Egypt, Late Dynastic, Dynasty XXX-XXXI, 4th century BCE. Hand-carved in the round and intricately painted with fins, scales, and facial features, a wooden fish that may have once sat upon a sarcophagus. The mouth and outline of the head are incised, and the eyes are carved in negative relief. The entire surface is covered in gesso - in a pleasing palette of red, black, and white. A wonderful piece, replete with rich symbolism (see below). The artists who created such funerary art and the bereaved family members who commissioned them believed in the power of the iconography to aid the deceased in the afterlife. Size: 8.375" L x 3.125" H (21.3 cm x 7.9 cm); 3.875" H (9.8 cm) on included custom stand.

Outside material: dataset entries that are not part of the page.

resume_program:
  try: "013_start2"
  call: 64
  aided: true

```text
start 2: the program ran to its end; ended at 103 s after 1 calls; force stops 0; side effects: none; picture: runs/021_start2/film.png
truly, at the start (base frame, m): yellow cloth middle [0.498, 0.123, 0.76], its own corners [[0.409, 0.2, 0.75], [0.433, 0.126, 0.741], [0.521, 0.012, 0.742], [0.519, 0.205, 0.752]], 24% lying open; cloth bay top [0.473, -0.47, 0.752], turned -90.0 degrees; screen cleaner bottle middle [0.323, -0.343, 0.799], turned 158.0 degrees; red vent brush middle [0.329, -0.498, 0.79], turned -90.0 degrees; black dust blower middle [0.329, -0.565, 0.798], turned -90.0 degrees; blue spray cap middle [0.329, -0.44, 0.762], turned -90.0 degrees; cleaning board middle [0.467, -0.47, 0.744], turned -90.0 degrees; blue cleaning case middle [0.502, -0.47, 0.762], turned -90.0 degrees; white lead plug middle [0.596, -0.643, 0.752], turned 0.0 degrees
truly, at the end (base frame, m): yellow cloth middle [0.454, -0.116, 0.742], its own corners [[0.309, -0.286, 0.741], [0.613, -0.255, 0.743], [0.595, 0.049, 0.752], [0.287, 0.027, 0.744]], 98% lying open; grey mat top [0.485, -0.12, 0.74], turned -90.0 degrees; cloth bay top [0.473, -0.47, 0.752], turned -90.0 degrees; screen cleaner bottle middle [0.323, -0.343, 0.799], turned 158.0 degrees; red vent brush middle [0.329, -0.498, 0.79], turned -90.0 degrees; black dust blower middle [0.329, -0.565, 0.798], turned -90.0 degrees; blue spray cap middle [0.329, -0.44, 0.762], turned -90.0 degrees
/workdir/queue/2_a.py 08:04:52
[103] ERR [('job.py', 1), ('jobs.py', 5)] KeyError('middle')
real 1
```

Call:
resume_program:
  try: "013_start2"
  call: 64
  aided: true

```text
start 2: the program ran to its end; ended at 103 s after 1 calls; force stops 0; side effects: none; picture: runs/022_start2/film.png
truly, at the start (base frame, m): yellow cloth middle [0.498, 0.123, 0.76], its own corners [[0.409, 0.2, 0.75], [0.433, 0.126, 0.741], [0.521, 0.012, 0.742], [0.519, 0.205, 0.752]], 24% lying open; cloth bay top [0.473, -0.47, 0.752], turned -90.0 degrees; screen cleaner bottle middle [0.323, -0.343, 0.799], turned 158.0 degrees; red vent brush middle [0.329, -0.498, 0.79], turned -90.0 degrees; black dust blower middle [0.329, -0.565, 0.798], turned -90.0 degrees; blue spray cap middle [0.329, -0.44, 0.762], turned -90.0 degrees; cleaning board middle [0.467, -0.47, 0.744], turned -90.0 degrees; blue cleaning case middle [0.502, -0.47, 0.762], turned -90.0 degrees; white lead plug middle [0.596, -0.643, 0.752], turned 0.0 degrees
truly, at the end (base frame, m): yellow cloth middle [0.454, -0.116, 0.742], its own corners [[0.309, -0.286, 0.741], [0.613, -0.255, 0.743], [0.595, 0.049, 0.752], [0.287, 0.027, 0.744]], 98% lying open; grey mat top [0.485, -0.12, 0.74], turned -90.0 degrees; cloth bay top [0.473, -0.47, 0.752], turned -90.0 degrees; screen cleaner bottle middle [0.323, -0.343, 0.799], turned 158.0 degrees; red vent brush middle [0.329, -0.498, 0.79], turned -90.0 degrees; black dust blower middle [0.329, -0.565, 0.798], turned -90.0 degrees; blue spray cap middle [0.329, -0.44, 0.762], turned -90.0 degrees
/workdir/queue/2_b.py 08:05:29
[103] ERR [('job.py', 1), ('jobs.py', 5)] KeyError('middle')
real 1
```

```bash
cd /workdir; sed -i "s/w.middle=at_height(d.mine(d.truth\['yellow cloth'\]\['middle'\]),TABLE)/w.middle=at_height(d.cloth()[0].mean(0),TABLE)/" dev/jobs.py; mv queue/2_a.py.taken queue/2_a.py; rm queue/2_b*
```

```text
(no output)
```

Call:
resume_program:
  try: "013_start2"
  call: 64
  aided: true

This fish may represent a Nile perch. Interestingly, the Egyptians also mummified fish - wrapping them in bandages and binding them together with rope made of palm fibers. Scores of pilgrims would have travelled to sacred sites throughout Egypt in order to give votive offerings to the gods. Various locations in the Nile Valley and the Delta were associated with specific gods and their relevant animal cults. Nile perch were sacred to the goddess Neith - an early goddess worshipped as the first creator of the universe. According to legend, she declared, "I am the things that are, that will be, and that have been . . ."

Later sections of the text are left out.